Finding the perfect cup of coffee in Grass Valley, Nevada City and Truckee-Tahoe

SPECIALTY COFFEE ROASTERS, RETAILERS and coffeehouses are booming in the foothills and Sierra, enhancing our culinary scene, creating new community gathering places and bolstering the region’s economy.

Coffeehouses in Grass Valley and Nevada City sell award-winning “third wave” Temple Coffee from Sacramento. On the ski slopes of Northstar at the Ritz Carlton Lake Tahoe, Café Blue offers award-winning Blue Bottle Coffee from San Francisco.

Some are pioneers of the artisan coffee movement, such as Carolines Coffee Roasters in Grass Valley and Alpen Sierra Coffee in the Lake Tahoe area, among others.

In 1984, Caroline Fike, her husband Chuck and son Trace, saw a niche market for coffee in the foothills. Their impetus was an inability to get fresh coffee.

Chuck and Trace traveled to Southern California to learn the roasting process under Carl Ernst Diedrich, a German immigrant who was a pioneer in America’s specialty coffee roasting industry. The Fikes bought one of Diedrich’s first commercial roasters, an IR12 in 1984 and brought it back to Grass Valley.

In the early days, Trace logged up to 85,000 miles a year to market Carolines’ coffee to small grocery stores and businesses around the state, from Redding to Yosemite and points in between. “We were roasting coffee and delivering it the same day, for the ultimate flavor,” says Trace.

In 1998, the Fikes upgraded to a Diedrich IR24 to handle all the new business. Nowadays, Trace roasts the coffee five days a week on the IR24, totaling up to 12,000 lbs. a month. Chuck and Caroline have retired, and the managers are Trace’s wife Holly and her sister Becky Miller, along with Trace.

Carolines carries a wide assortment of coffees from around the world: organic, fair-trade, decaf and more. You can find its coffee in 10 grocery stores within a 40-mile radius, and more than 100 different other businesses, including restaurants, offices, hotels and schools.

The coffeehouse has an extensive hot and cold drinks menu, along with soups, salads and sandwiches. It also sells teas, candies, coffee supplies and accessories, along with its legendary gift baskets.

Other Specialty Coffee Pioneers

Besides Carolines, Sierra Mountain Coffee Roasters was established in 1985 in Grass Valley. Sierra Mountain Coffee Roasters purchases organic specialty coffee beans, and it air roasts the beans in small batches four times per week.

Sierra specialty coffee pioneers include Christian Waskiewicz, who was inspired to create Alpen Sierra Coffee Company in Lake Tahoe.

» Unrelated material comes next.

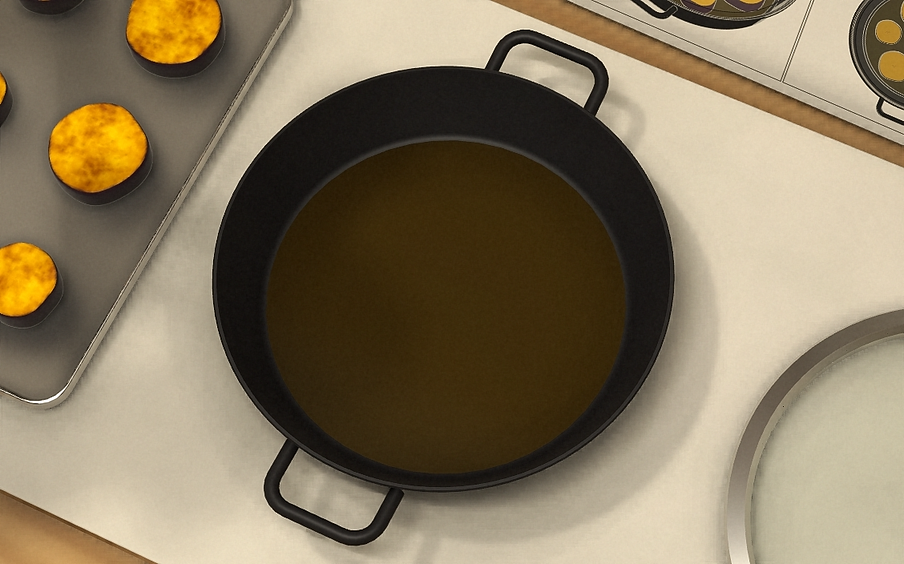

Serving its first cup of coffee in an historic log cabin on the South Shore in 1991.

Along with the pioneers, other artisan coffeehouses—from the foothills to Truckee-Tahoe—are opening or expanding rapidly.

This summer, Brew Bakers Family Cafe opened on Mill Street in historic Grass Valley, offering “third wave” Temple Coffee. “We’re excited and honored to be partnered with such a leader,” says owner Robin Spencer.

Across the street from Brew Bakers, a local startup called Fable Coffee is opening its first store this winter, next to the Art Deco-style Del Oro Theatre. Fable operates a popular coffee cart at the Nevada City Farmers Market.

In Grass Valley, Summer Thyme’s offers free-trade, organic specialty coffees, thanks to a new Italian-made La Marzocco espresso machine. Its baristas are regionally well known for their creative latte art.

In downtown Truckee, Coffeebar has built a loyal following. Since opening its Truckee location in 2010, Coffeebar has become an integral part of the community. Last year Coffeebar opened a second coffeehouse in southwest Reno.

Truckee also recently became home to Dark Horse Coffee Roasters, which offers coffee in cold-brew, French press, and pour-over styles in a stylish coffeehouse. Its co-owner grew up on Kauai, surrounded by coffee fields.